Saturday, July 30, 2022

Judy Whitmore |"It Could Happen To You"

The follow-up to her highly lauded 2020 debut album Can’t We Be Friends, “It Could Happen To You” marks a new era musically for Whitmore with a bold departure from the more traditional arrangements of its predecessors, unfolding in a more free-flowing sound imbued with the improvisational spirit and exploratory musicianship of jazz - a feat she achieves with both dazzling ingenuity and extraordinary grace. Produced by John Sawoski (a composer, orchestrator, and musical director who also helmed the production of Can’t We Be Friends,) the track came to life at the legendary Capitol Studios in Los Angeles (where her story began as a singer in college) in a series of sessions with Grammy® Award-nominated recording engineer Steve Genewick (Barbra Streisand, Burt Bacharach). With more music on the way, Whitmore stays true to her exquisite gift as a song interpreter, brightening each track with her warmly nuanced vocal style and radiant personality. 

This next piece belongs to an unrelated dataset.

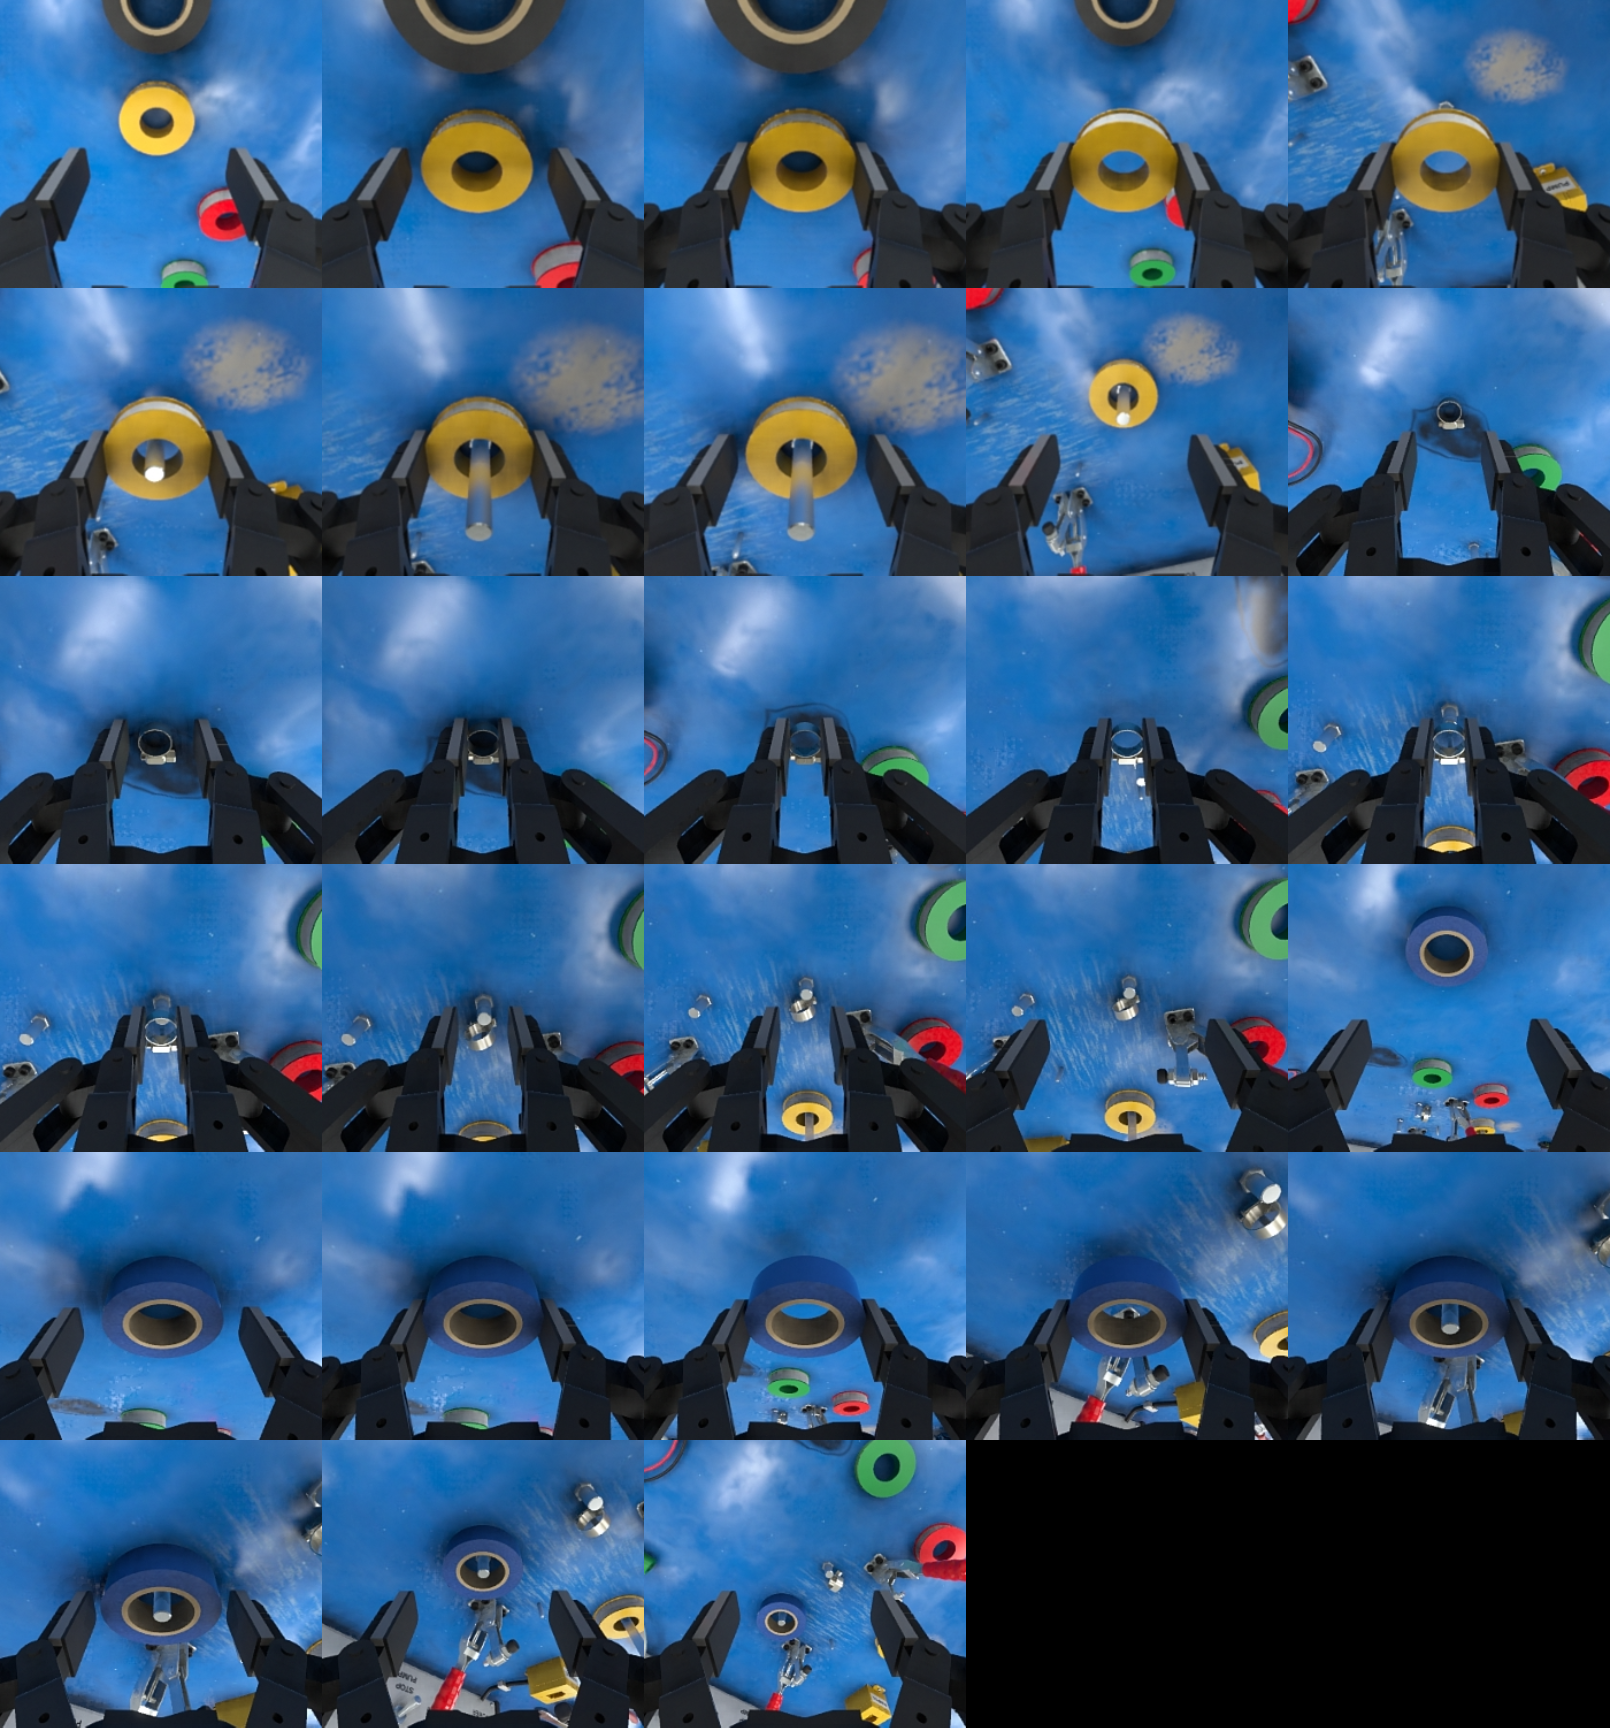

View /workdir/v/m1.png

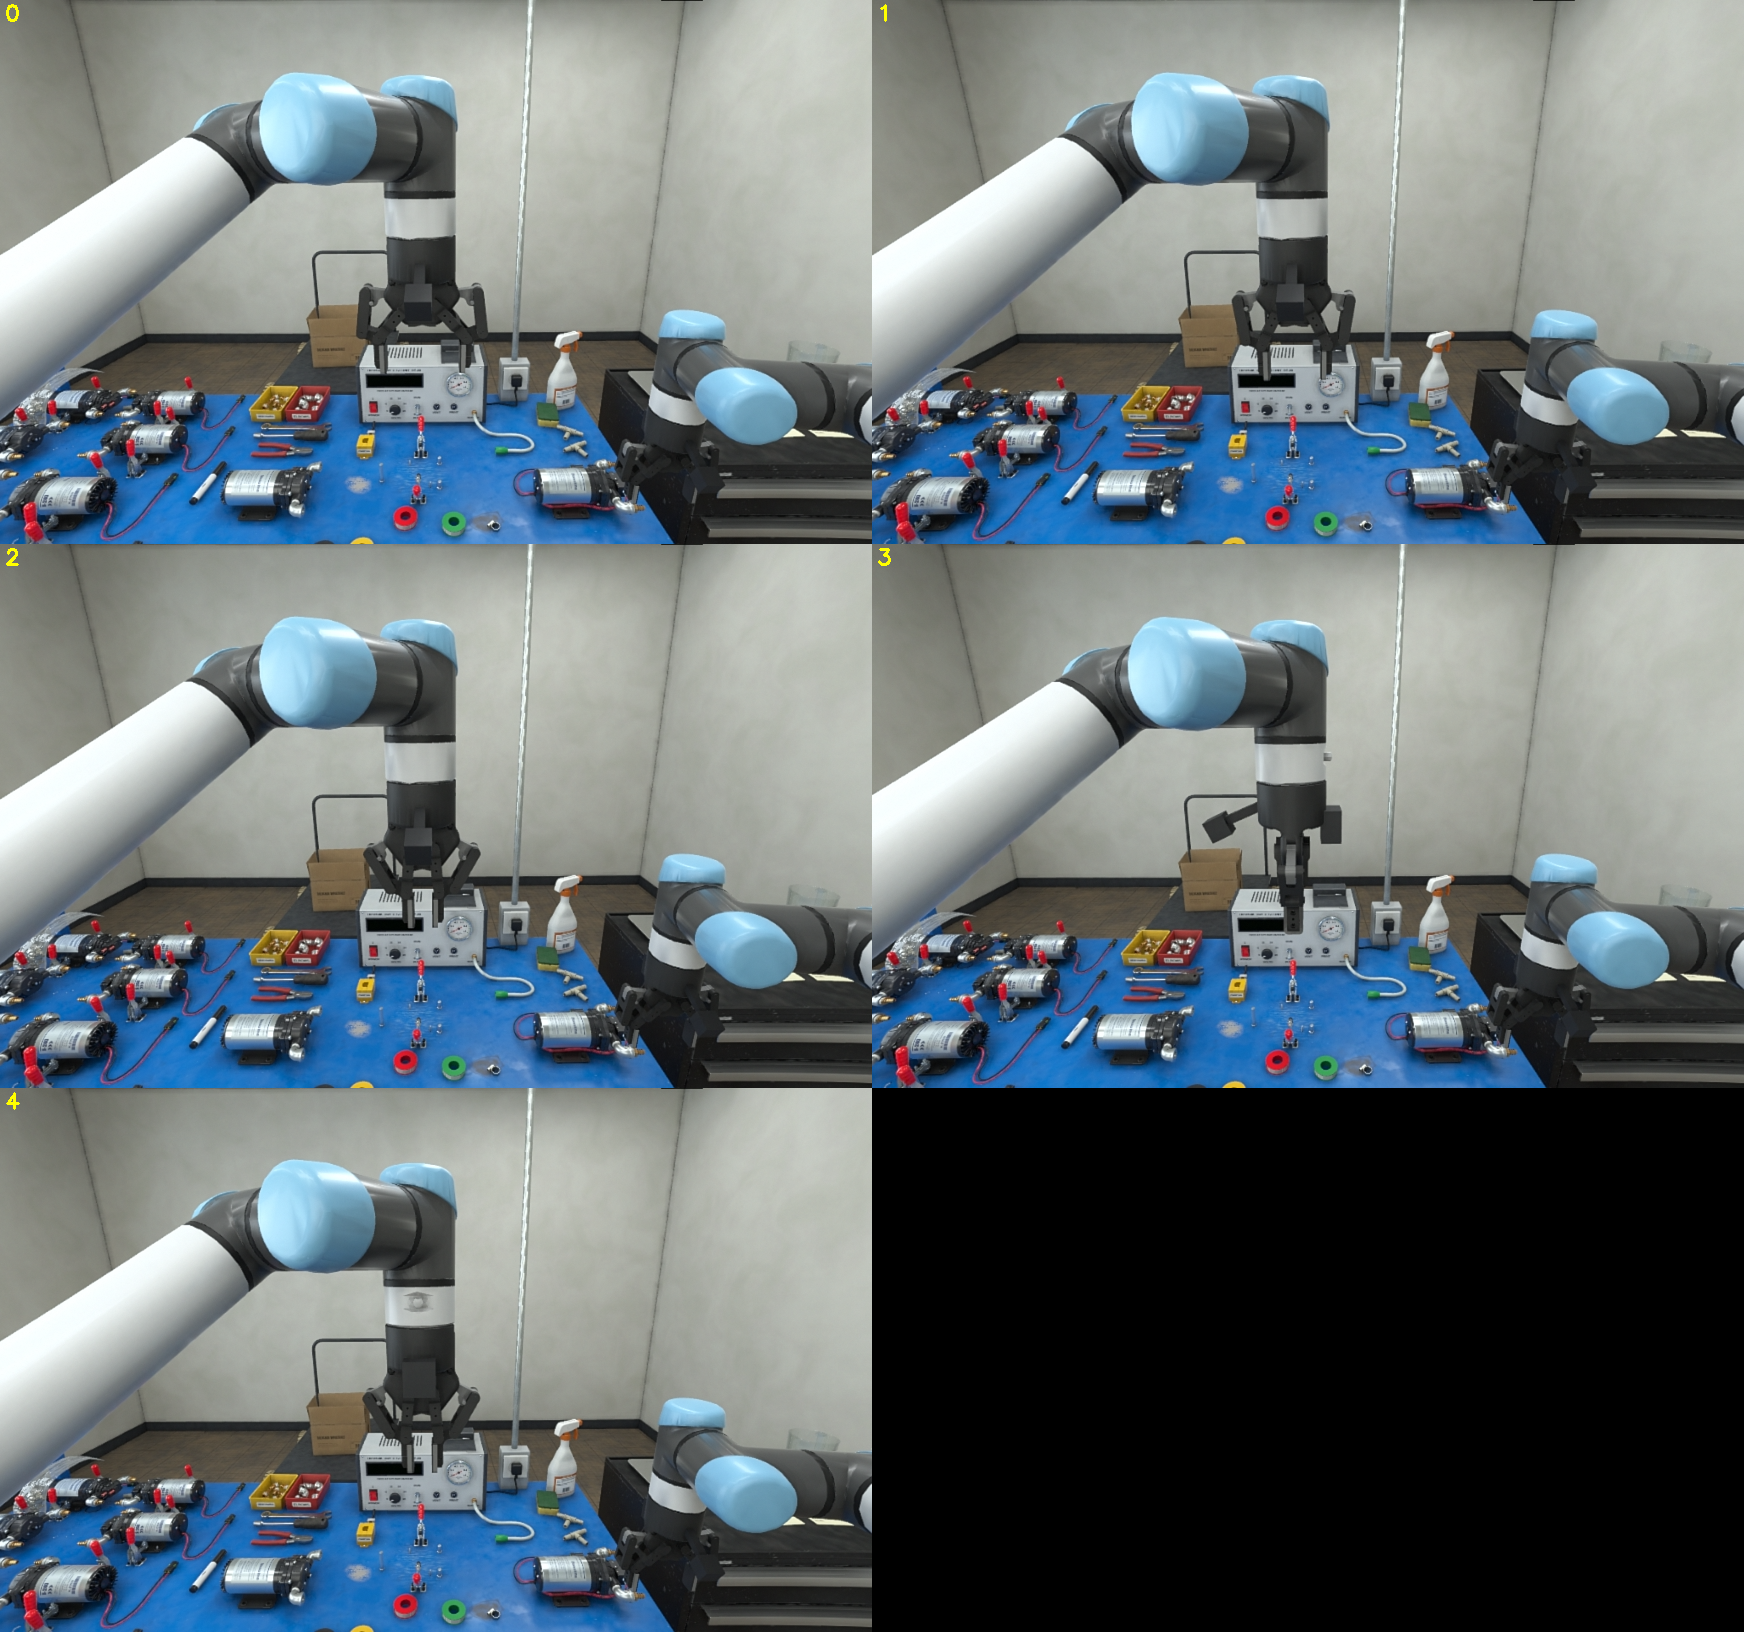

No matter what mood she’s inhabiting, each track she sings spotlights the innate musicality Whitmore first discovered as a little girl growing up in Studio City, California. Named after Judy Garland (a friend of her grandfather, who played violin in the MGM Studio Orchestra,) Judy’s first foray into the music business by singing in a Mamas & the Papas-inspired band formed by Capitol Records. Although she’d begun to cultivate a promising career in music, Whitmore’s life soon led her in entirely different directions. After marrying young and having two children, like so many, Judy had to put her dreams on hold. From there, her family moved to Aspen, Colorado, where their closest neighbors were Annie and John Denver who coaxed Judy into confronting her fear of flying by inviting her to board their private plane, Windstar One. Not long after that first flight, Whitmore was determined to conquer her fear and earned her commercial pilot’s license and later began working search-and-rescue missions in the Rocky Mountains—an experience that ultimately inspired her debut novel Come Fly with Me, a 2013 romantic-adventure title that hit #1 on the Amazon Kindle Bestseller List.

Also working as a theater producer and a clinical psychologist, despite having achieved tremendous success in such disparate fields, Whitmore still felt that something was undeniably missing in her life. Once again demonstrating her boundless determination, in 2014 she took her first step toward realizing her deepest lifelong dream by co-founding Act Three (a cabaret group whose journey to Carnegie Hall was chronicled in the award-winning documentary film Once Upon a Dream). A truly unstoppable creative force, within several years, she’d struck out on her own and started performing solo shows around Southern California and also joined the board of directors for the Pacific Symphony, and currently serves on the executive committee for the world-renowned orchestra. This fall, Whitmore is gearing up for a series of live shows in support of her music by her brother and a 15-piece band. In her live performances and recorded material alike, Whitmore hopes to instill listeners with a profound love for the timeless music that endlessly inspires her. “When people hear my new music, I’d love for them to feel a deeper appreciation for these compositions and the era they came from,” she says. “The Great American Songbook is a body of work that’s stood the test of time, and all of its songs deserve to be heard the way the composers intended. So when I create an album like this one, I feel like I’m doing my part to keep this beautiful music alive.”